La deuxième abrogation du décret Crémieux

L’aspect le plus indigne de cette période réside dans le maintien de la France de Vichy dans l’Algérie pourtant libérée. L’annulation de l’abrogation du décret Crémieux établie par Pétain en 1940 ne va pas de soi pour l’administration française non épurée de ses nombreux éléments antisémites. Le plus ahurissant, c’est qu’il se trouve certains dirigeants français israélites pour abonder dans le sens d’une seconde abrogation ; l’historien Michel Abitbol a ainsi relevé les propos qu’un certain Robert Lévi avait tenu en décembre 1942 auprès du diplomate Robert Murphy, le nouveau délégué de Roosevelt à Alger. Le 14 mars 1943, Giraud abroge donc officiellement une seconde fois le décret Crémieux, avec des arguments prétendument antiracistes : « des lois de discrimination raciale imposées à la France par les Nazis n’existent plus. Une ordonnance est promulguée déclarant nulle la loi du 2 juin 1941 et tous les décrets s’y attachant. Dans la même volonté d’éliminer toute discrimination raciale, le décret Crémieux qui avait établi en 1870 une différence entre les Indigènes musulmans et israélites est abrogé. Que les Musulmans ne prêtent pas l’oreille aux conseils intéressés que ne cesse de leur prodiguer la propagande germano-italienne. Quant aux rapports entre Musulmans et Israélites, ils doivent être ceux d’hommes appelés à se compléter économiquement, celui-ci travaillant à l’échoppe, celui-là dans le bled, sans que l’un ait le pas sur l’autre, la France assurant à l’un et à l’autre sa sécurité et sa tranquillité. J’ai trop vécu en Afrique du Nord pour ne pas être convaincu que la chose est possible et même facile. J’ai confiance dans le bon sens de tous pour qu’elle se réalise ». Cette nouvelle trahison de la France ne pousse-t-elle pas certains Juifs d’Algérie à s’interroger sur leur choix politique ? On recense des adhésions à l’Union Sioniste Algérienne. Cette déception juive est à rapprocher de celle concomitamment exprimée par les Algériens musulmans : c’est précisément le 31 mars 1943, que le nationaliste Ferhat Abbas, accompagné de trente autres personnalités algériennes, publie le Manifeste du peuple algérien. Ferhat Abbas pressent bien le piège du pseudo argument « antiraciste » du général Giraud lorsqu’il déclare aux Américains en avril 1943 que « nous ne nous opposons pas aux démarches des Juifs pour récupérer leurs droits de citoyens français ; nous ne voulons pas d’égalité par le bas ».

Bien qu’en parallèle, les dispositions législatives concernant le numerus clausus et les spoliations économiques soient abolies, certaines humiliations demeurent.

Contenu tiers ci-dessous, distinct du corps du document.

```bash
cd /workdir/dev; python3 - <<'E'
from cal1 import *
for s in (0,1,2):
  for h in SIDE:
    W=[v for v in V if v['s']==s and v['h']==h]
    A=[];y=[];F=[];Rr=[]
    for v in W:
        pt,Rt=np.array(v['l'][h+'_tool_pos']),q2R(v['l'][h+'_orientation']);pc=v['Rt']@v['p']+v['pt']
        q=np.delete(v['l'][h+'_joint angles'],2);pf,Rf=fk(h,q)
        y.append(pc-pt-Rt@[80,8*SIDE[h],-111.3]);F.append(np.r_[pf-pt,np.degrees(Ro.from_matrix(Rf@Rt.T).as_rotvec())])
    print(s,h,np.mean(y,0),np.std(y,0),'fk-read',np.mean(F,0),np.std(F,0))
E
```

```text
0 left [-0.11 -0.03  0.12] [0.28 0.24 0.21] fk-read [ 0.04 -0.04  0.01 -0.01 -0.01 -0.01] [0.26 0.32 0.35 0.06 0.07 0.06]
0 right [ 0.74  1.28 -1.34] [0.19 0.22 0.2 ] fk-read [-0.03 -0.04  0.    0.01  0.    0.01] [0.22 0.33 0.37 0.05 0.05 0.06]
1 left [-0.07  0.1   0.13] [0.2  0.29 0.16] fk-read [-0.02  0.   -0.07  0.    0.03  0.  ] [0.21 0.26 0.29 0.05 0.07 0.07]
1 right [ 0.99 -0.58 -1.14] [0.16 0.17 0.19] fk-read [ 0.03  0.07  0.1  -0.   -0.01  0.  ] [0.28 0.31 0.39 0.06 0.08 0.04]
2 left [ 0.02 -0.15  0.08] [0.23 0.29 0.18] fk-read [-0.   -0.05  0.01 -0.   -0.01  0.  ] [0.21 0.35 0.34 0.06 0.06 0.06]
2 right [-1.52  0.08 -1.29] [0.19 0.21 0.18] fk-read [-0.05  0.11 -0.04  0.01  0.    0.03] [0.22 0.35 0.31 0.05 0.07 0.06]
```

Ainsi, par exemple, le lait que la Croix Rouge américaine distribue aux enfants algérois est-il refusé pendant encore un certain temps aux petits juifs. Surtout, un autre aspect discriminatoire réside dans l’impossibilité pour les Juifs algériens de rejoindre l’armée française régulière. En en effet, les Juifs sont incorporés dans des unités de Pionniers, dites « Compagnies de travailleurs » ; Giraud a une nouvelle fois justifié cette discrimination à l’encontre des Juifs avec le même argument selon lequel les engagés indigènes dans la nouvelle armée française n’accepteraient pas d’y côtoyer des Juifs. Parmi les jeunes hommes d’Algérie en âge d’être incorporés, seuls les Juifs, à la différence des Européens et des Arabo-berbères, sont donc affectés à ces unités non-combattantes ; les anciens officiers juifs ne sont même pas réintégrés dans l’armée. Ces unités de Pionniers s’avèrent en réalité des bagnes, où les conditions de vie sont bien déplorables ; une fraction incorpore les « Corps Francs ». Trois groupes de camps sont ainsi crées : ceux de Bedau, Bossuet et Magenta près dans l’oranais, El Guerra et Télgerma dans le constantinois et Chéragas près d’Alger. 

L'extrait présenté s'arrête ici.